Written by Mark Millar; Pencils by Dave Johnson & Kilian Plunkett; Inks by Andrew Robinson & Walden Wong; Colors by Paul Mounts; Letters by Ken Lopez; Covers by Dave Johnson

I love Elseworld stories. It’s a great chance to read about a world you already know and see it turned completely on its head. Sometimes your favorite characters take place in a different time, sometimes they’re gender-bent, and sometimes Superman is a communist. As President of Russia and spreads his ideals of Soviet peace around the world, unless American capitalist-industrialist Lex Luthor can stop him.

Imagine if Superman’s fateful rocket ship sent from a doomed Krypton had launched just 12 Earth-hours later or earlier and had landed in Ukraine instead of Kansas. Luthor is still the smartest man on Earth, but he works for the U.S. government alongside Jimmy Olsen. Russia even has their own Batman, and I won’t give away too much more about him, except to say that he has some of his most badass moments in this book.

What I loved most about this story, and what makes most Elseworld stories work, is how Millar was able to change so much of the world we know but able to respect the characters and maintain personalities at the same time and have it still make sense. I haven’t read a lot of Millar, but, from what I have read, this is easily my favorite work of his. It’s also nice to see Dave Johnson doing the main artwork when he is mostly known for his covers. His pencil-work and his cover-work are very different styles from each other, but both fit the story perfectly. If you haven’t read this book yet, I highly recommend you do very soon.

I try my best not to give away spoilers in my reviews because I enjoy going into a story fresh, but (slight spoilers ahead!) I’d say that the ending will have you second guessing who really won this battle.

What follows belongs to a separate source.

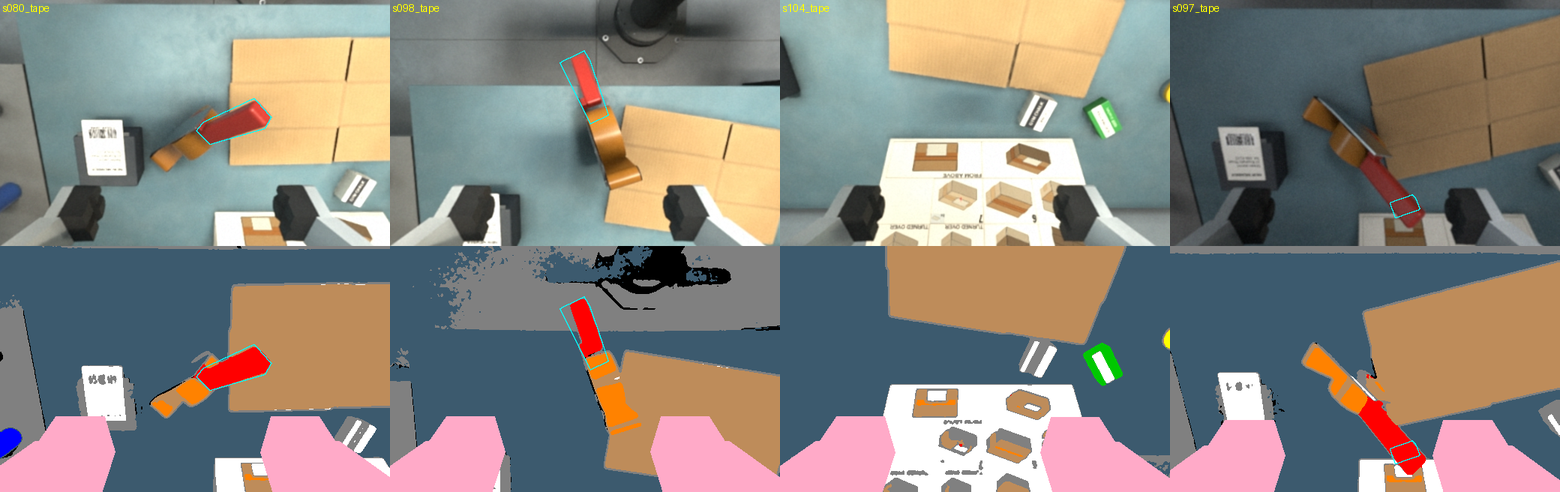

Written by Justin Gray; Art by Claude St-Aubin; Colors by Lovern Kindzierski; Lettering by Steve Wands; Cover by Amanda Conner & Paul Mounts

Of all the Convergence titles, this was one I was looking forward to most. I will admit it wasn’t quite what I was expecting, but it wasn’t too bad either. I had a problem with every character being in Moscow at the time when the city was taken, but I did like the opportunity to see Superman and Kara in Metropolis without powers. All the characters being in one city at the same time seemed to happen all over Convergence, mostly in Metropolis or Gotham, so this one’s easy to understand, too. Overall, I am still looking forward to the next issue.

Superman of Moscow is also featured in Convergence: Detective Comics, and personally I felt his character depiction in that was closer to the original than in Action Comics. Check that out as well.